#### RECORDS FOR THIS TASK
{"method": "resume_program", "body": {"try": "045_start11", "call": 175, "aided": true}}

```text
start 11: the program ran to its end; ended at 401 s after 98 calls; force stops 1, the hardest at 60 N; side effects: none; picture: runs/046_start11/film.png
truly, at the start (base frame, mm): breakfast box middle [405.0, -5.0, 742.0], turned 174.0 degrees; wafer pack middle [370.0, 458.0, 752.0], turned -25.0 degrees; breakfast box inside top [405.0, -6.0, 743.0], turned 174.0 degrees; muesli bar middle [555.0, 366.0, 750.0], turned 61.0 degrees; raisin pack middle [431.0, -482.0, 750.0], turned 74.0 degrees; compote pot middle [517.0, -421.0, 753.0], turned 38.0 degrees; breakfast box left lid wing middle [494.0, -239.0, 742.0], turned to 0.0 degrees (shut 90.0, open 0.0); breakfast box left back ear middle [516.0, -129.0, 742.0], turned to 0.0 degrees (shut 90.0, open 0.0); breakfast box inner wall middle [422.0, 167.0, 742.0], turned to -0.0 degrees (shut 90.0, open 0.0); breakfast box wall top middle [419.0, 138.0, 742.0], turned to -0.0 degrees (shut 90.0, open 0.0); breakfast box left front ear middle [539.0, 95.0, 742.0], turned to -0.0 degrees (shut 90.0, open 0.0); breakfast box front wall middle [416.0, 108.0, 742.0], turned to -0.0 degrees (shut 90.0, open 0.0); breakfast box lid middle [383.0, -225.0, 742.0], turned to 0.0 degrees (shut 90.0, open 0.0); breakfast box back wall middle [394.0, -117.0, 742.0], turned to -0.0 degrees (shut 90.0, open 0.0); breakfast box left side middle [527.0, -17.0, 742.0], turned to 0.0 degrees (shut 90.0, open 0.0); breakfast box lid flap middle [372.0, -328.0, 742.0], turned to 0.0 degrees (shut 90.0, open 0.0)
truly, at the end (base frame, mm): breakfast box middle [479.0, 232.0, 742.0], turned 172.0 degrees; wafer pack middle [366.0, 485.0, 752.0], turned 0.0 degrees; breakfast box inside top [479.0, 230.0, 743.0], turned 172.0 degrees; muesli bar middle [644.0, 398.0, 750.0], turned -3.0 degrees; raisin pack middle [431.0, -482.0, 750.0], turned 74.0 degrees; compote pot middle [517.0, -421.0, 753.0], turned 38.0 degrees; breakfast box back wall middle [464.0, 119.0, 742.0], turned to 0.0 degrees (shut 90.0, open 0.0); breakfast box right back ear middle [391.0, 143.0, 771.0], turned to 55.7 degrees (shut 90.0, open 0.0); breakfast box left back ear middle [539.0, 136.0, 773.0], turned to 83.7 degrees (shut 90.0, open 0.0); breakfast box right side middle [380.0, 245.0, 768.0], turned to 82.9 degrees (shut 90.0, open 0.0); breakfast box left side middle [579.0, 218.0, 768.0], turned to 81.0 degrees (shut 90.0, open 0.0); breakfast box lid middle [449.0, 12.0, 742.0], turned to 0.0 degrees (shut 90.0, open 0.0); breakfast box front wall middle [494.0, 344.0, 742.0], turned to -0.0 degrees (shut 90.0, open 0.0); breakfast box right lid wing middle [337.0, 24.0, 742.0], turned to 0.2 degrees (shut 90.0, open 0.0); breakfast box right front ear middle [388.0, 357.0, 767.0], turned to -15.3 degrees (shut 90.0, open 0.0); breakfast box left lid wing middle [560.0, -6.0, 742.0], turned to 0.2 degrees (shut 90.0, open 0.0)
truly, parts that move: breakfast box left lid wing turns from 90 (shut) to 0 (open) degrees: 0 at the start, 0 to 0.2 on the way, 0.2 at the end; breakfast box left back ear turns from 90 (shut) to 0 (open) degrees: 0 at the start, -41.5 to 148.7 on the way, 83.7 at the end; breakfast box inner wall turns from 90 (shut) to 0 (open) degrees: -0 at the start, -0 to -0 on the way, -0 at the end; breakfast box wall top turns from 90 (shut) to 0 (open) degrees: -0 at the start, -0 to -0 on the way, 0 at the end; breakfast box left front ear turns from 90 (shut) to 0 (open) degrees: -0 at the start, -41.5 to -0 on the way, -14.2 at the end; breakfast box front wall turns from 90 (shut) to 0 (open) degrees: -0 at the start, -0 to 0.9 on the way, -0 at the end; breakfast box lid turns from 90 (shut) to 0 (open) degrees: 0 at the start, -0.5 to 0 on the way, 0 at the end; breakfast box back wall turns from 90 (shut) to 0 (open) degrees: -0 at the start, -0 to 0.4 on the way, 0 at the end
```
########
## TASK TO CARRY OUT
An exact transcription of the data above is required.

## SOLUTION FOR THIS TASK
{"method": "resume_program", "body": {"try": "045_start11", "call": 175, "aided": true}}

```text
start 11: the program ran to its end; ended at 401 s after 98 calls; force stops 1, the hardest at 60 N; side effects: none; picture: runs/046_start11/film.png
truly, at the start (base frame, mm): breakfast box middle [405.0, -5.0, 742.0], turned 174.0 degrees; wafer pack middle [370.0, 458.0, 752.0], turned -25.0 degrees; breakfast box inside top [405.0, -6.0, 743.0], turned 174.0 degrees; muesli bar middle [555.0, 366.0, 750.0], turned 61.0 degrees; raisin pack middle [431.0, -482.0, 750.0], turned 74.0 degrees; compote pot middle [517.0, -421.0, 753.0], turned 38.0 degrees; breakfast box left lid wing middle [494.0, -239.0, 742.0], turned to 0.0 degrees (shut 90.0, open 0.0); breakfast box left back ear middle [516.0, -129.0, 742.0], turned to 0.0 degrees (shut 90.0, open 0.0); breakfast box inner wall middle [422.0, 167.0, 742.0], turned to -0.0 degrees (shut 90.0, open 0.0); breakfast box wall top middle [419.0, 138.0, 742.0], turned to -0.0 degrees (shut 90.0, open 0.0); breakfast box left front ear middle [539.0, 95.0, 742.0], turned to -0.0 degrees (shut 90.0, open 0.0); breakfast box front wall middle [416.0, 108.0, 742.0], turned to -0.0 degrees (shut 90.0, open 0.0); breakfast box lid middle [383.0, -225.0, 742.0], turned to 0.0 degrees (shut 90.0, open 0.0); breakfast box back wall middle [394.0, -117.0, 742.0], turned to -0.0 degrees (shut 90.0, open 0.0); breakfast box left side middle [527.0, -17.0, 742.0], turned to 0.0 degrees (shut 90.0, open 0.0); breakfast box lid flap middle [372.0, -328.0, 742.0], turned to 0.0 degrees (shut 90.0, open 0.0)
truly, at the end (base frame, mm): breakfast box middle [479.0, 232.0, 742.0], turned 172.0 degrees; wafer pack middle [366.0, 485.0, 752.0], turned 0.0 degrees; breakfast box inside top [479.0, 230.0, 743.0], turned 172.0 degrees; muesli bar middle [644.0, 398.0, 750.0], turned -3.0 degrees; raisin pack middle [431.0, -482.0, 750.0], turned 74.0 degrees; compote pot middle [517.0, -421.0, 753.0], turned 38.0 degrees; breakfast box back wall middle [464.0, 119.0, 742.0], turned to 0.0 degrees (shut 90.0, open 0.0); breakfast box right back ear middle [391.0, 143.0, 771.0], turned to 55.7 degrees (shut 90.0, open 0.0); breakfast box left back ear middle [539.0, 136.0, 773.0], turned to 83.7 degrees (shut 90.0, open 0.0); breakfast box right side middle [380.0, 245.0, 768.0], turned to 82.9 degrees (shut 90.0, open 0.0); breakfast box left side middle [579.0, 218.0, 768.0], turned to 81.0 degrees (shut 90.0, open 0.0); breakfast box lid middle [449.0, 12.0, 742.0], turned to 0.0 degrees (shut 90.0, open 0.0); breakfast box front wall middle [494.0, 344.0, 742.0], turned to -0.0 degrees (shut 90.0, open 0.0); breakfast box right lid wing middle [337.0, 24.0, 742.0], turned to 0.2 degrees (shut 90.0, open 0.0); breakfast box right front ear middle [388.0, 357.0, 767.0], turned to -15.3 degrees (shut 90.0, open 0.0); breakfast box left lid wing middle [560.0, -6.0, 742.0], turned to 0.2 degrees (shut 90.0, open 0.0)
truly, parts that move: breakfast box left lid wing turns from 90 (shut) to 0 (open) degrees: 0 at the start, 0 to 0.2 on the way, 0.2 at the end; breakfast box left back ear turns from 90 (shut) to 0 (open) degrees: 0 at the start, -41.5 to 148.7 on the way, 83.7 at the end; breakfast box inner wall turns from 90 (shut) to 0 (open) degrees: -0 at the start, -0 to -0 on the way, -0 at the end; breakfast box wall top turns from 90 (shut) to 0 (open) degrees: -0 at the start, -0 to -0 on the way, 0 at the end; breakfast box left front ear turns from 90 (shut) to 0 (open) degrees: -0 at the start, -41.5 to -0 on the way, -14.2 at the end; breakfast box front wall turns from 90 (shut) to 0 (open) degrees: -0 at the start, -0 to 0.9 on the way, -0 at the end; breakfast box lid turns from 90 (shut) to 0 (open) degrees: 0 at the start, -0.5 to 0 on the way, 0 at the end; breakfast box back wall turns from 90 (shut) to 0 (open) degrees: -0 at the start, -0 to 0.4 on the way, 0 at the end
```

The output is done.